施德新老人还讲,当时镇上还有人会“双番”、“三番”,叽咧谷落一点也听不懂。其实“双番”、“三番”,就是“双翻”、“三翻”,正宗的称法是“双反”、“三反”。单反是两个字切一个字;双反以两字切两字,即上字声母加下字韵母为一字,下字声母加上字韵母为另一字,有些地方民间切语的双反是四个字切一个字;而三反就更是复杂得不得了。
少顷,我们沿着河沿南行至另一位老人家。龚鑫康道:“小开家到了”。“小开”名为郭淼辉。称其“小开”,因为郭父郭士周当年曾是德胜堂药店的主要股董。父亲主持药店,儿子俨然小开。郭淼辉今年75岁,相貌堂堂,精神矍铄。讲起话来有板有眼又滔滔不绝。他说年代长了,这些“番话”都忘记了。但也有记得的,比如一些骂娘的“番话”。还有叫人“小蟹”为“歇脚高架”。“歇脚”切“小”,“高架”切“蟹”。
我问他们,这些“番话”是本地人说的,还是从外地传入的?几位老人都说,是本地人交流的。
谈了大概半个小时左右,郭淼辉潇洒地钓鱼去了。我们便告别出屋。
下一个去处,是三星镇的沙全郎老人家。沙老是施德新老人介绍的。施德新和沙全郎年轻时在上海毛巾被单公司工作,是非常要好的朋友。
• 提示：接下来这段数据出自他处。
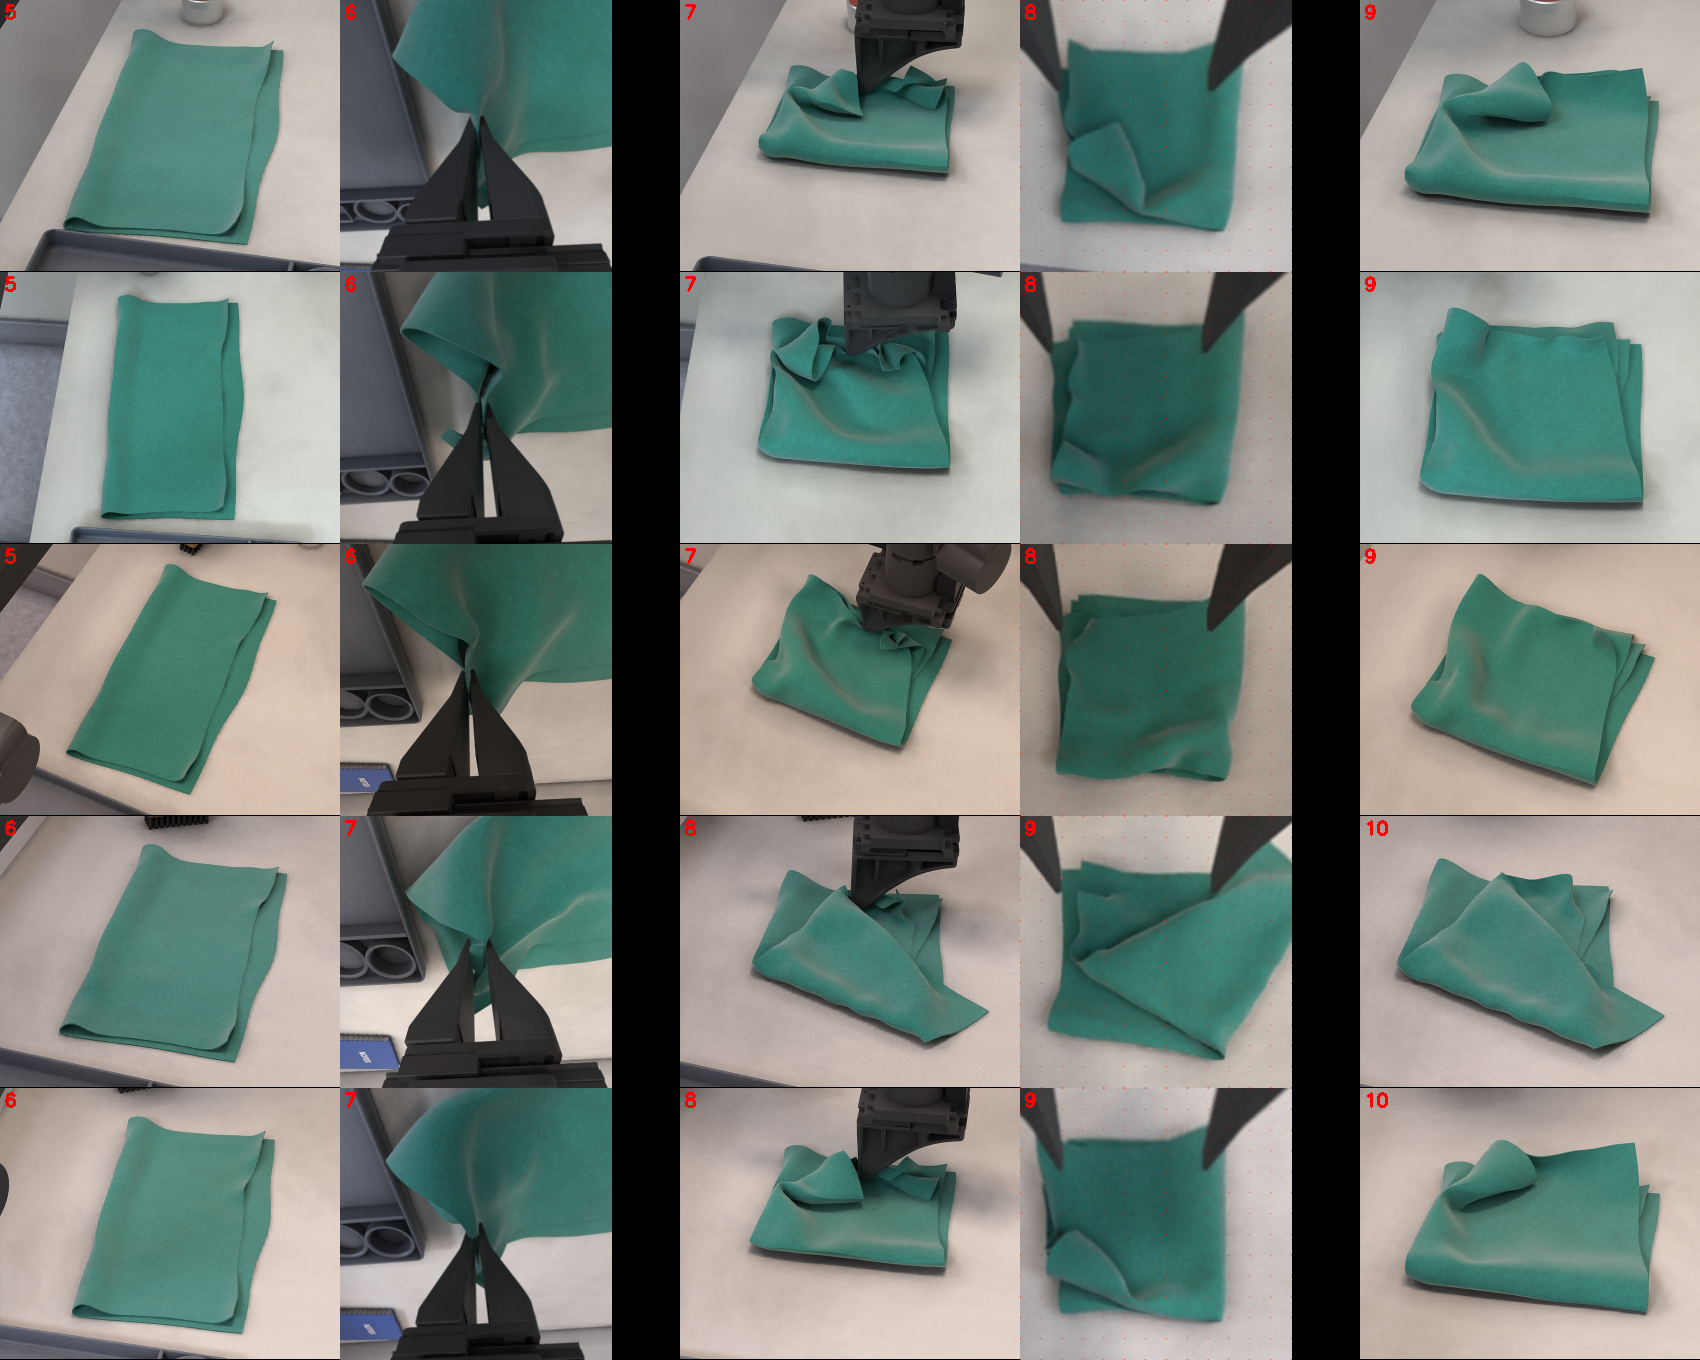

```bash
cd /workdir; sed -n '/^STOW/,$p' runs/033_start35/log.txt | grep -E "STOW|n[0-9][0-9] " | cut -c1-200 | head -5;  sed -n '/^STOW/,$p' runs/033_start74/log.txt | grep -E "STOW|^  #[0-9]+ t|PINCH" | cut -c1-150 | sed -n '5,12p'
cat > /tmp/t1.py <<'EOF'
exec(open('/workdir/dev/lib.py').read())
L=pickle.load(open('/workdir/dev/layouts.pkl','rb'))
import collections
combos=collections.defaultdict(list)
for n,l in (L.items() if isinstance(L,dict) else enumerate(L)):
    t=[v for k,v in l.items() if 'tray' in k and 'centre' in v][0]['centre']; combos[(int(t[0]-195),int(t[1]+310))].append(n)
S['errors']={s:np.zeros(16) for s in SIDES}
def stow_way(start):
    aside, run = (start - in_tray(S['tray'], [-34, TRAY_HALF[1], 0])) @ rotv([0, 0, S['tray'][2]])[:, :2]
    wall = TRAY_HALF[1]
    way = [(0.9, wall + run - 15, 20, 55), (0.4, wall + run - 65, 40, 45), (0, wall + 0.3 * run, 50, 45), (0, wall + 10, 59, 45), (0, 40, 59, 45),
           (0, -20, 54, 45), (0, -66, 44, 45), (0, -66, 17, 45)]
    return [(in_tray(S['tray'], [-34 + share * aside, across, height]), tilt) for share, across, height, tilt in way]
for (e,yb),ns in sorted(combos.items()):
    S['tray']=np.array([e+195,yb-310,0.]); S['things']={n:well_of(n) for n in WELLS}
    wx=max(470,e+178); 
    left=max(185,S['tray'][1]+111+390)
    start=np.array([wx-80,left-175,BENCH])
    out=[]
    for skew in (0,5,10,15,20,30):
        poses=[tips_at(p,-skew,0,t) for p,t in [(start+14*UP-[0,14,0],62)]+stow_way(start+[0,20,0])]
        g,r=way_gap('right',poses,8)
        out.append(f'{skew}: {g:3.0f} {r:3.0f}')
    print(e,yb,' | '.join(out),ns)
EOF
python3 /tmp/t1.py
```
在工作之余曾经交流过“番话”,所以施德新带我们一起来的。沙全郎老人81岁,身材高挑,腰板硬朗,就是牙齿掉了很多。他说话爽快,直截了当。他说年轻时说过一些“番话”,后来不用了就逐渐忘了,现在记得的不多了。比如他的名字“全郎”,被人叫作“局烟老当”。比如“吃饭”说成“缺盐伏板”。
如此这般一番交流,我们留了个影,就此告辞。
左一,龚鑫康,左二,施德新,左三,沙全郎,右一,作者陆汉彬。
汇总访谈情况,我感觉到:一是崇明“番话”(即民间切语)的历史由来已久,上世纪三四十年代已经相当流行。民间切语的流传是个长期的过程,所以崇明“番话”的历史应该再要往前溯源。二是崇明“番话”的使用在某些区域已经十分普及,寻访到的几位老人,他们的名字都有“番话”称呼,说明其广泛程度;还有骂人的说话都用“番话”,也证明其流行的日常状态。事后我又打听到,新河镇、大新镇、喇叭镇等地旧时也流行过“番话”,大都是不务正业的“镇郎傥”的戏谑之语。三是崇明“番话”没有走向极端,没有江湖黑话行业切口一般的生涩难辨,基本上是大众化的两字切一字的民间切语,大致符合前字取声后字取韵的规律,因此易于在当时老百姓中流传。当然,在理性思考的同时,心里同样感慨多多——岁月匆匆,事多遗轶。当今社会,已经没有了以前的语言环境。崇明“番话”,逐渐为人淡忘,如不收集挖掘,不出十年八年,便会湮没在历史的烟云之中。